Six and a half years later and we’re married - no more winding roads, they're straight ahead for miles, stretching along fields and towns. Our friends and family call us‘city folk’ now, living in Dayton proper where we hear sirens and cars and people nonstop. When we drive home to Virginia it takes a while for our eyes to adjust to the pure darkness, we’ve grown used to the streetlights. But we can’t get away from them. Can’t get away from the noise, the constant movement, the constant pulse.
And here’s the part where people who’ve lived here their whole lives laugh because they would never call Dayton a ‘city’ or ‘city-esque,’ or maybe they would. I guess it depends who you ask. I sometimes feel like I’m a hamster on a wheel, driving I-675 every day to Fairborn, then Centerville, then back to Dayton, school, work, play.
. . .
We’ve made it to Lexington, met up with Mom, Dad, and my brother, we’ve eaten, visited, watched a movie, walked around a mall, not wanting to say goodbye. But we’ll see each other in another month, we remind ourselves. It won’t be like this last time when we’ve gone from Christmas to April.
It’s time to give the hugs and air kisses, the goodbyes till next time. And here it comes, the part that makes my gut knot, makes me glad we’re driving home in the dark so I can wipe at my eyes and not feel embarrassed.
“You take care of yourselves. Be careful up there,” Dad says, pulling me tighter into the hug. And I know he’s seeing that 8-lane road I drive everyday. I know he thinks about it more than he should. I know the image comes up in his mind when he’s spraying down the dusty coal road on his job.
This seems silly to some, but not to people who went nearly their whole lives driving on two- and four-lane roads. Even when we’d travel south for vacation in Myrtle Beach we were on safe four-lanes, comforting trees on either side.

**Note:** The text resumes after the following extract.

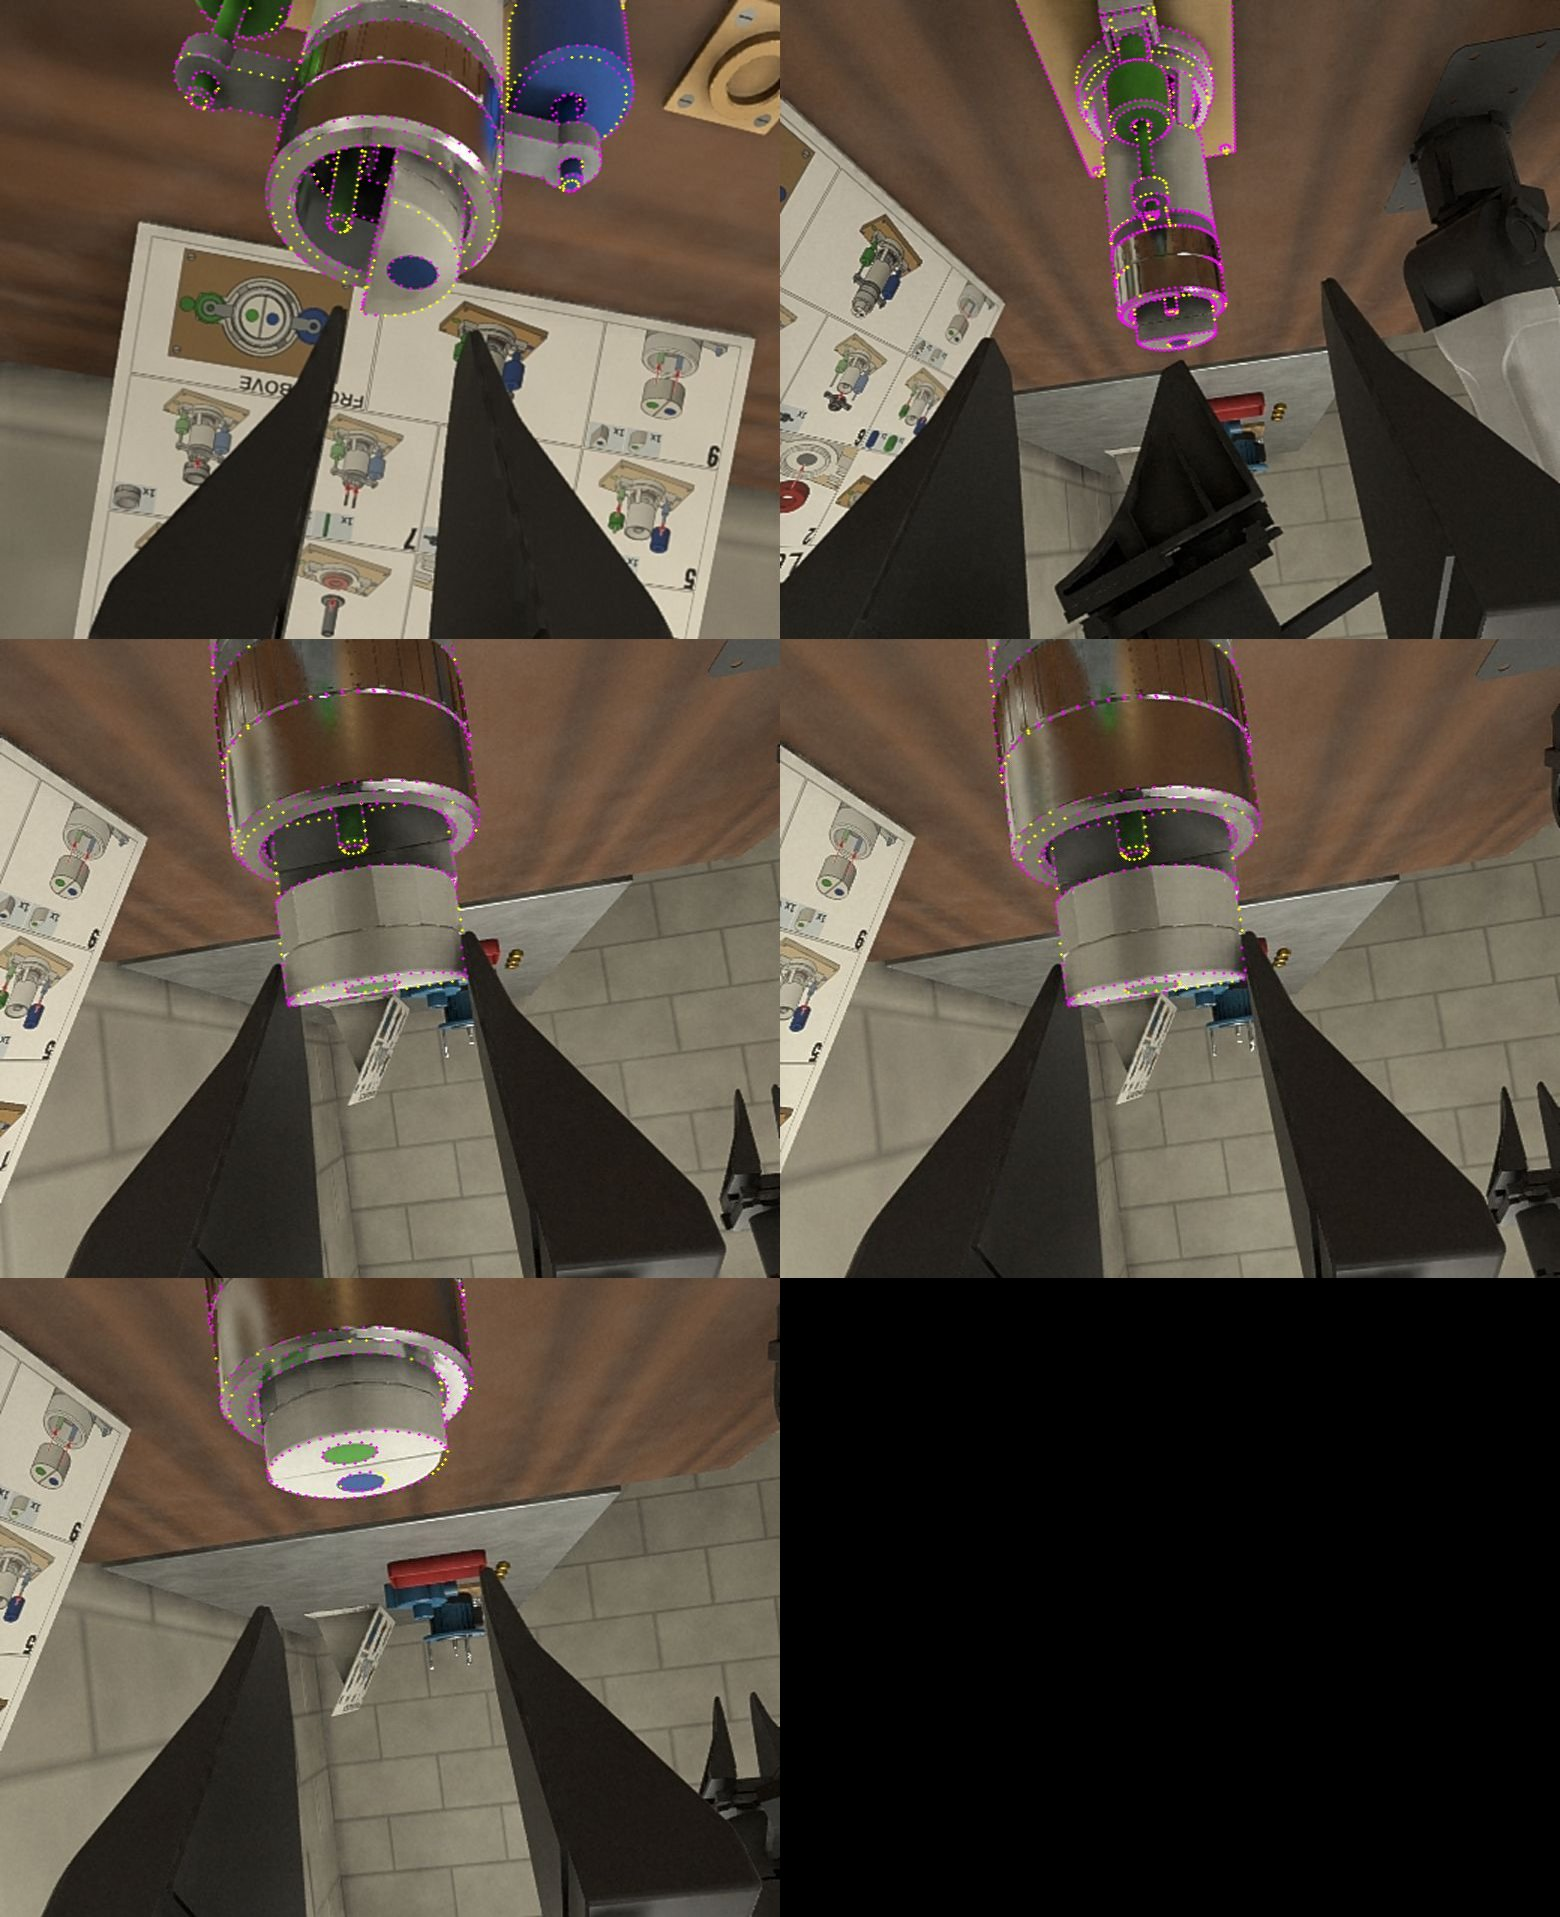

We’re being called back there, pulled home. My husband's fed up with driving altogether and I tell him he could never do what I do everyday, merging and changing lanes, moving with the rest of the world to the places we're all going. I've become the city-driver and I critique him when we're out together. He's in the driver seat and he awkwardly changes lanes, waits for a green arrow, "You could've gone just now," I say as it turns red.
But then I've always critiqued his driving; the first time he took me home from play practice we sat at the light together, looking at each other's lips. I saw the light change out of the corner of my eye and said, "It's green, you can go." He laughed at me; this 15-year-old telling him how to drive. I didn't even have my learners' but I wanted to be the boss. He says he should have known a lot about me in that moment.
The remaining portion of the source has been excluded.